The story about electric vehicles lacked the price comparison of the vehicles. The manufacturer’s suggested retail price for a Tesla ranges from approximately $44,000 to $129,000.
The majority of Americans will be discouraged when they see such high prices and realize they cannot afford to buy an electric vehicle. Until prices come down, this makes “greening” America all but impossible. Reality check!
Donald Jones, Wylie
The move of Elon Musk and his Tesla headquarters to Texas is the most momentous move to our state since Sam Houston left Tennessee in 1829. He came to Texas a few years later, in 1832.
Lee McNutt, Dallas
History on the side of technology
I find it ridiculous that opponents of electric cars and trucks say it’s because you have to check how far you can drive before charging, it takes too long to charge and there are so few places to go can charge their vehicle.

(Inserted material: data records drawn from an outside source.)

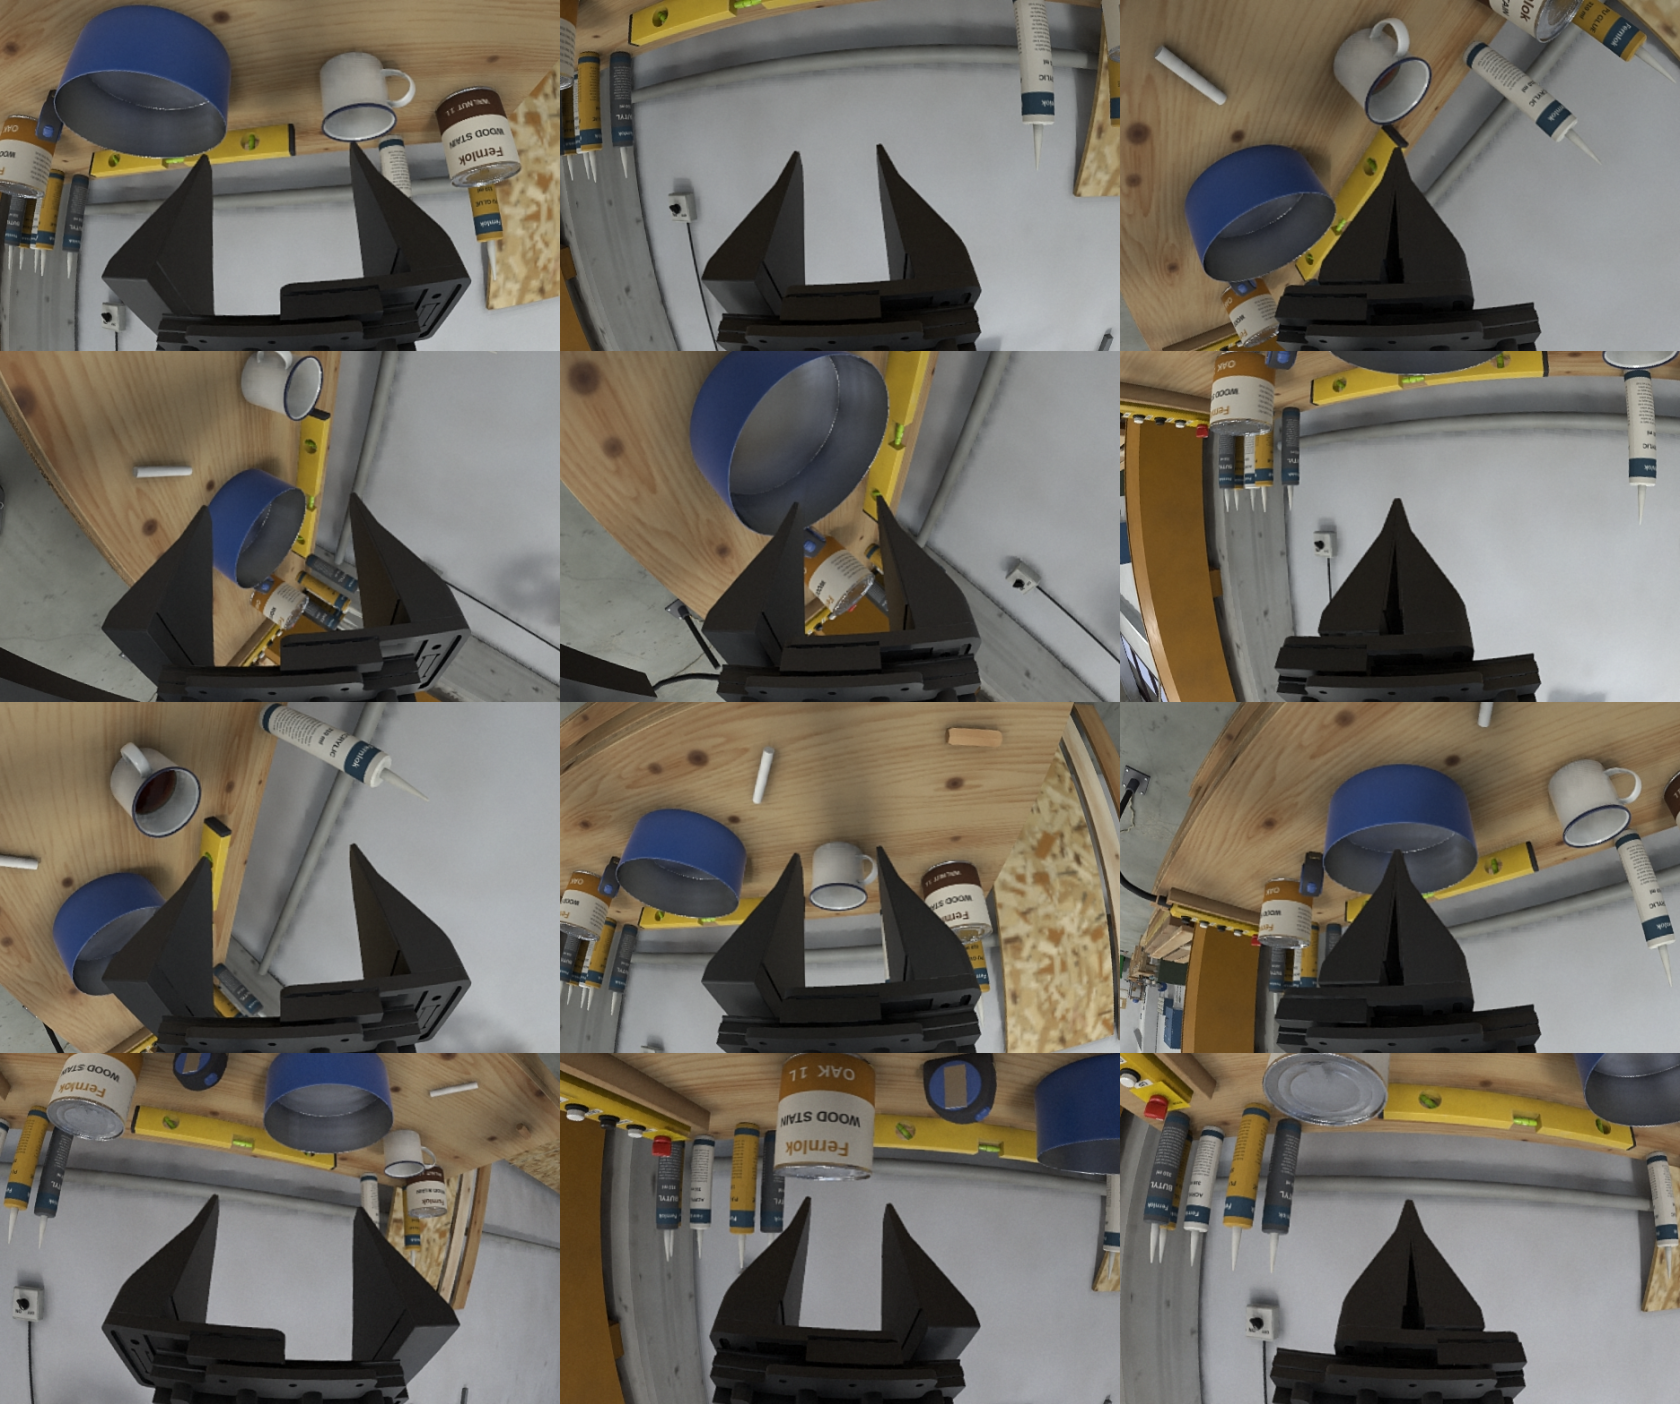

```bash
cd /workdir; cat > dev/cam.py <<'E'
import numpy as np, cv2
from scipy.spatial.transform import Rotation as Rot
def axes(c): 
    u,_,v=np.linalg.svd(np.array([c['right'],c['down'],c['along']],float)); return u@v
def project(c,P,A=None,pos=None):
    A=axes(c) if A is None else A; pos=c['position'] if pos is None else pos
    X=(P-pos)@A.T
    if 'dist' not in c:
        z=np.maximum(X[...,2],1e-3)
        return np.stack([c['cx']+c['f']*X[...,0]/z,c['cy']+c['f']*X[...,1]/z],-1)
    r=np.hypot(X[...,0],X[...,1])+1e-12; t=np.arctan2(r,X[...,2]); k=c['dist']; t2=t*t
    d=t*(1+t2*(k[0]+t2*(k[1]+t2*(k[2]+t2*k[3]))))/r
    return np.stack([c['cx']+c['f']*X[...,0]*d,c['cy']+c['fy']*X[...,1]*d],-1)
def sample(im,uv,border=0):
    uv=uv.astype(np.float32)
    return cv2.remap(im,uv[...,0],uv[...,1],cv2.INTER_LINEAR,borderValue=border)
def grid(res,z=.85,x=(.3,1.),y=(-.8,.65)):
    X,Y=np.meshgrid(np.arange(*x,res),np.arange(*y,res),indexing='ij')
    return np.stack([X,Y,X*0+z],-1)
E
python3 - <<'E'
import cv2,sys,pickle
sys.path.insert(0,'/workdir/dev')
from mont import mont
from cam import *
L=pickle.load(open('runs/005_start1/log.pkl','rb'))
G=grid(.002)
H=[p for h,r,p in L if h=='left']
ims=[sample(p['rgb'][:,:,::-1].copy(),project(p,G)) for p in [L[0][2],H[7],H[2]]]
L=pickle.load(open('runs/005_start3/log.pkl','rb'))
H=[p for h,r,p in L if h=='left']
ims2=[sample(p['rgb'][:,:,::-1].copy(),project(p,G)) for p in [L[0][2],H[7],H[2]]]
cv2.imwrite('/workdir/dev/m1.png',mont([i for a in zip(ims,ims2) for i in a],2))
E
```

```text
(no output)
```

Similar criticisms were voiced when cars replaced horses and carriages, like no roads, no gas stations, and no regulations.
Many owners of electric cars now have sockets in their own garages. Newer models can be fully charged in 10 minutes or less. And new charging stations are being added every day in the USA
Several car manufacturers plan to produce only electric cars by 2030. Amazon goes green with electric semitrailers. Technology has and will continue to drive our economy forward. After all, who has a rotary phone anymore? Cell phones are everywhere.